Politică

EU is a disaster worse than the recession

In 2001 I gave to the Conservatives what was, I believe, the biggest donation they had ever received and I continue to remain a regular supporter. Yet I shall vote UKIP in the European elections on 4 June and I have just given them a decent donation.

Why? The answer is simple. The European Union (the EU) is a disaster, even worse than the recession because the recession will end some time but the EU may not.

I want the voters, in the European elections, to send a clear message to the leading parties that they really do mind intensely about the massive harm our membership is doing to us.

The parties ought to know that already, from recent polls (of which more later), but they do not.

Labour loves the EU. On Wednesday Gordon Brown spoke of a Europe of peace and unity which would rank among the finest achievements of human history.

The Conservatives, though perhaps more eurosceptic than Labour, just wish no one would talk about the EU so that they can win the general election in peace.

This country has not been successfully invaded since William the Conqueror in 1066, yet most of our laws are now made in Brussels by unelected commissioners, who impoverish the people of the EU, while making fortunes for themselves. At the same time the Hungarians threaten that five million unemployed migrants will head West unless we bail them out. How much do they want? About £160 billion!

What is wrong with the EU and why is it so important? Above all – cost – it is astronomic. The chief difficulty for those who want to draw attention to it is that the figures are so awful that people think they cannot be true.

The well known economist Patrick Minford and the merchant banker Ian Milne put the cost at about £1,000 per annum for every man, woman, child and baby in this country.

Others think it is far more. Let us stick with £1,000 i.e. £4,000 for a typical family of four which, if it has only one breadwinner, has to live on an average of about £17,000 a year after tax.

How can this conceivably be worth it?
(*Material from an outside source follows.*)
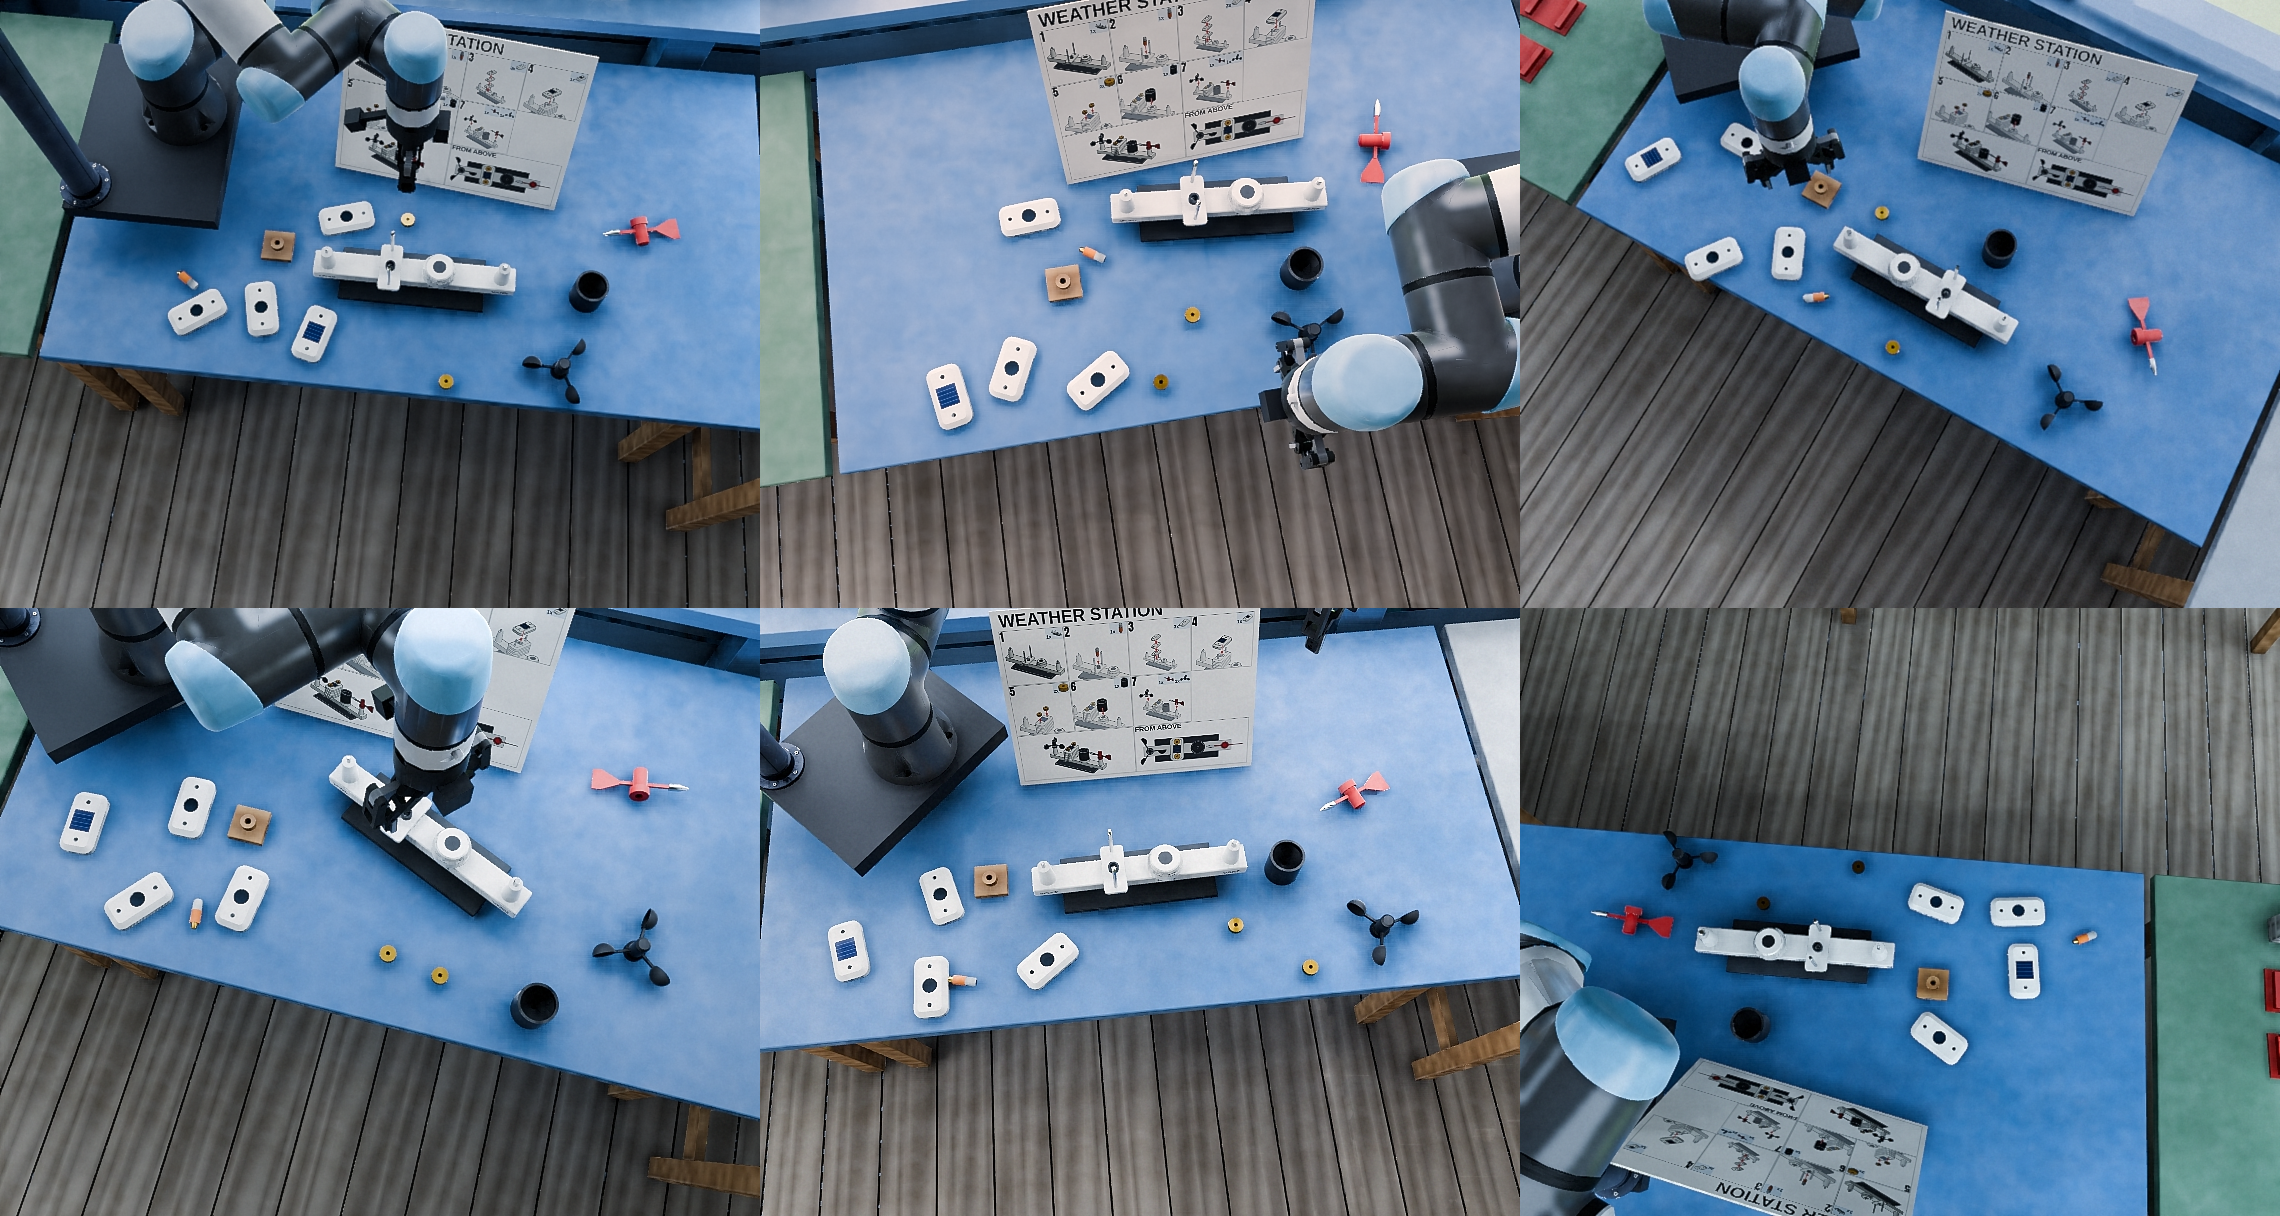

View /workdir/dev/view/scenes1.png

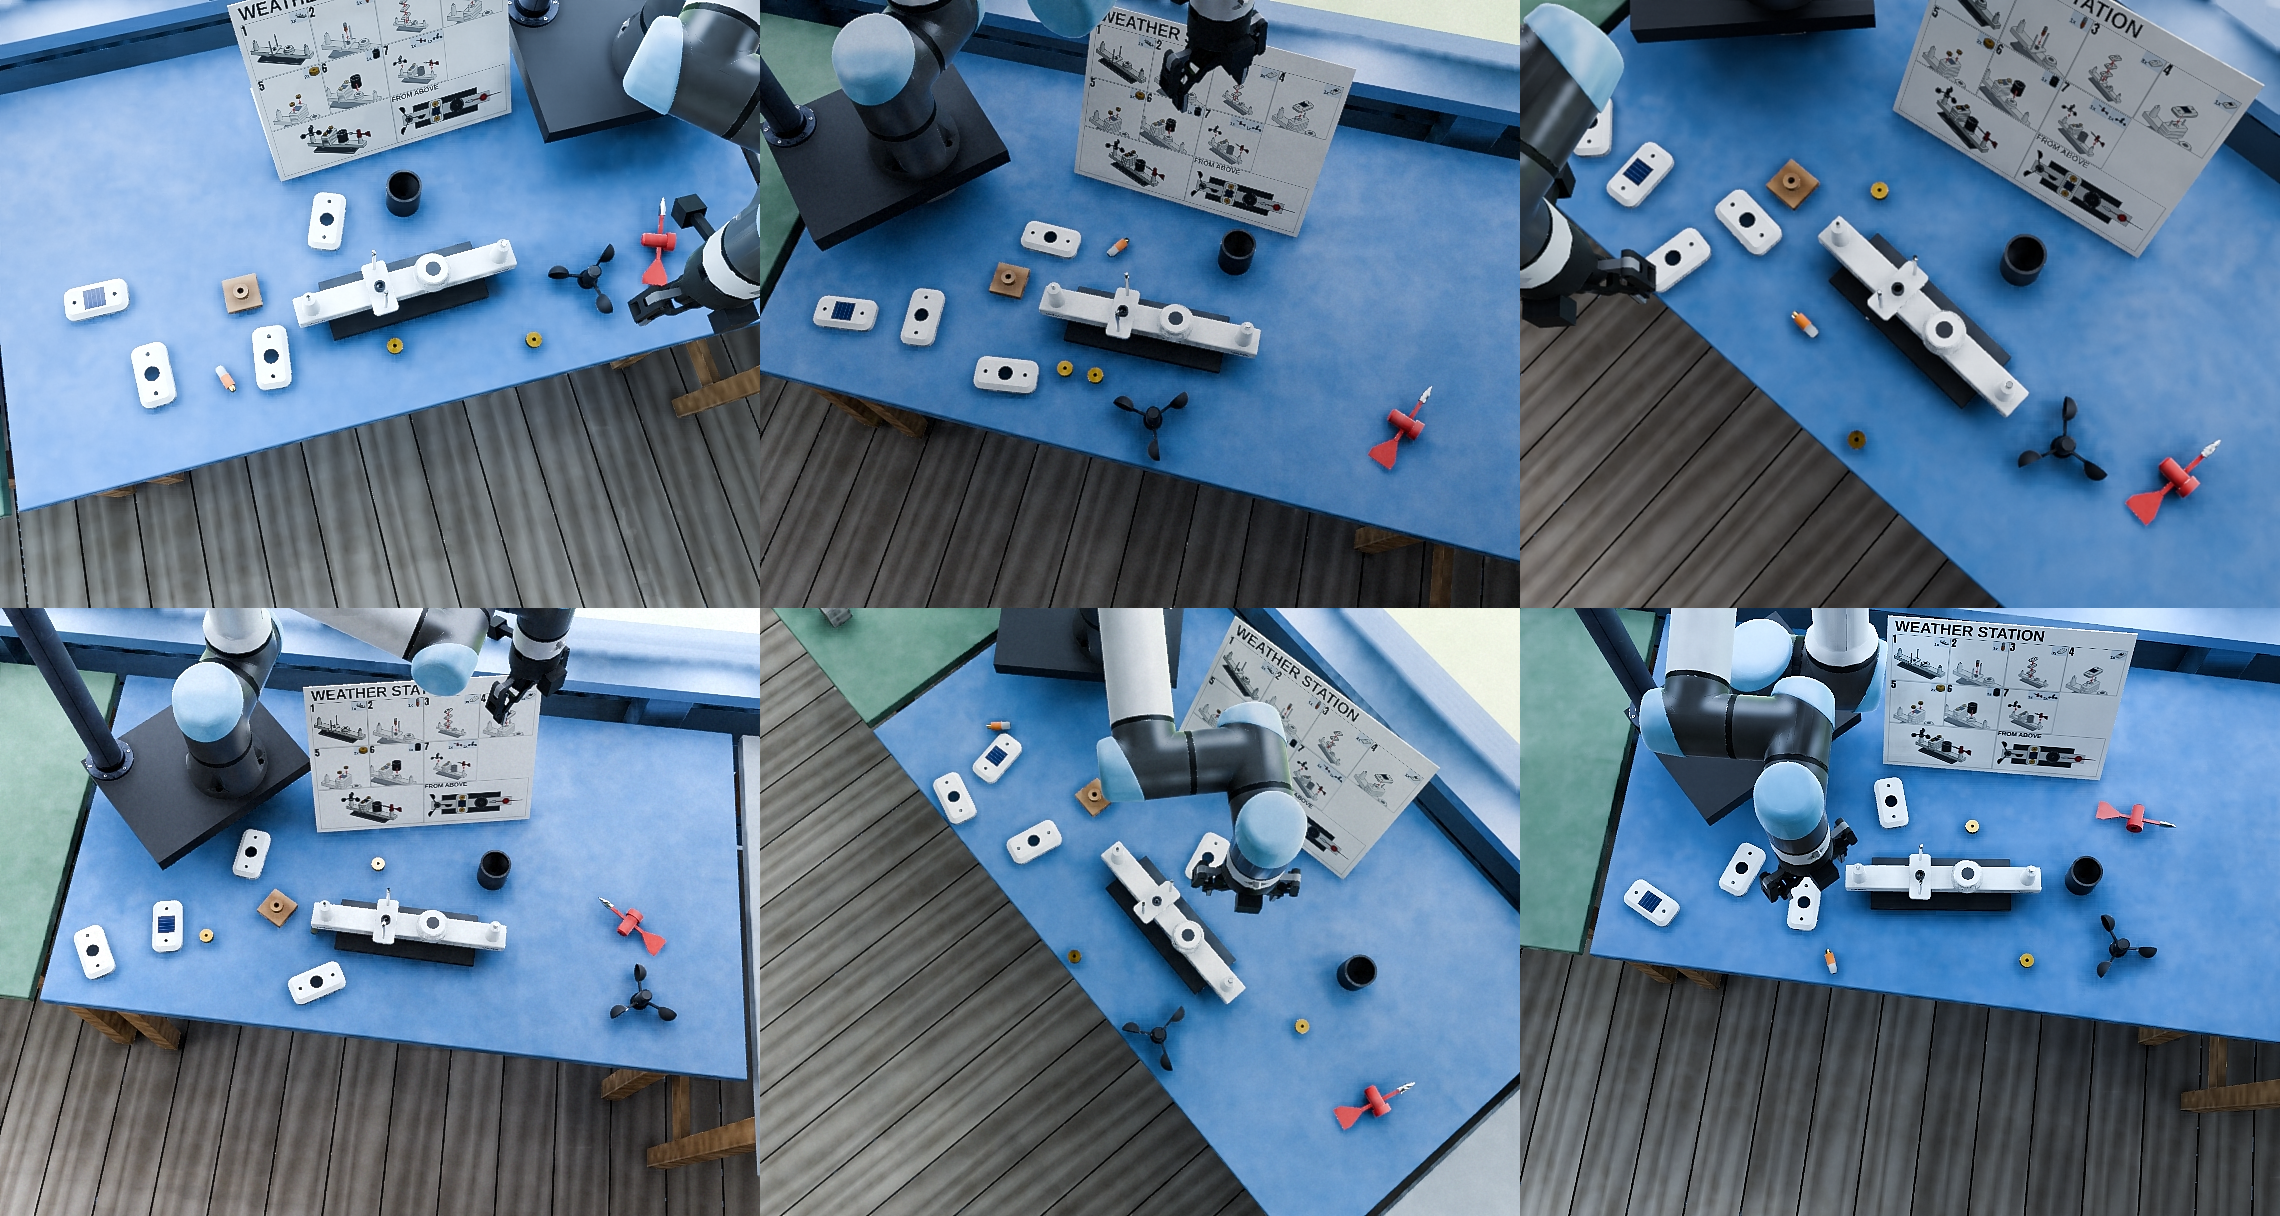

What are the colossal benefits which could justify the enormous cost even in normal times, let alone in the worst recession for a very long time?

Remarkably the answer is that we get nothing we could not get by normal agreements and cooperation with the other members or with the EU itself. Ask a Europhile what the advantages are. You will get general waffle as an answer. Insist on specifics

Other serious problems with the EU include the fact that it is in massive demographic decline (too many old people), it is so fraudulent that the whole commission had to resign in 1999 and so incompetent that its accounts have not had a successful audit for 14 years.

Second only to cost, however, is the staggering number of regulations which make life a misery for business and indeed for individuals. Listen to an Aberdeen fisherman “In thirty years at sea I have never caught a whale, destroyed a dolphin, killed a seal or dumped nuclear waste, but I have been forced by the EU to dump hundreds of tons of edible dead fish in the name of ‘euro conservation CFP [Common Fisheries Policy] style”.

The situation is completely unacceptable. In 2005 the so called Constitutional Treaty, which would have taken even more powers from our own parliament to Brussels, was signed by all the member states, and Tony Blair promised the people a referendum on whether the UK should ratify it.

The French and the Dutch, however, threw it out and, as it could not come into force without unanimity, Blair used that as an excuse to avoid a referendum he expected to lose.

Then virtually the same treaty, now called the Lisbon Treaty, was signed and, on the ludicrous excuse that the promise of a referendum did not apply because it was a different treaty, the new Prime Minister, Gordon Brown, rammed ratification through parliament without a referendum.

The Irish, however, voted No, but a combination of threats and bribes may cause them to vote again, the ‘right’ way.

The Czechs, whose government has just fallen, may yet save us, but do not count on it.

It is true that in 2007 David Cameron wrote “Today I will give this cast-iron guarantee: if I become PM a Conservative government will hold a referendum on any EU treaty that emerges from these negotiations….”

But my doubts about his commitment to doing anything effective were increased this week when I was told that he had got 70 Conservative MPs together and told them the EU issue did not matter.

This may or may not be true but it fits in with what a great many people believe to be his attitude.

Furthermore he forbade two eurosceptic MPs from speaking at a eurosceptic fringe meeting at the party conference when I was there last year.

He simply must stick to the commitment he gave. If he comes to power when the treaty is not yet law the referendum will be on whether to withdraw our ratification.

If it is already law, the referendum will be on whether the people accept it. If they do not accept it, Cameron will have a mandate for a massive renegotiation of the whole of our relationship with the EU.

Despite what some Conservative strategists think, the polls indicate very strong public support for dealing with the huge burdens that the EU imposes on us.

YouGov recently found that taking powers back from the EU was the second most popular thing a new Conservative could do (dealing with immigration was No 1), whilst even the BBC last week found in an opinion poll that 55% of the public support wholesale withdrawal from the EU.

It seems clear enough that a much tougher stance over Europe would actually increase, not reduce, the Conservative vote. There is another thing: It is the right thing to do.

In a way it is sad that I felt it necessary to desert the Tories for the European elections but with the views I hold, I had no choice. I shall of course vote Conservative in the local elections on the same day.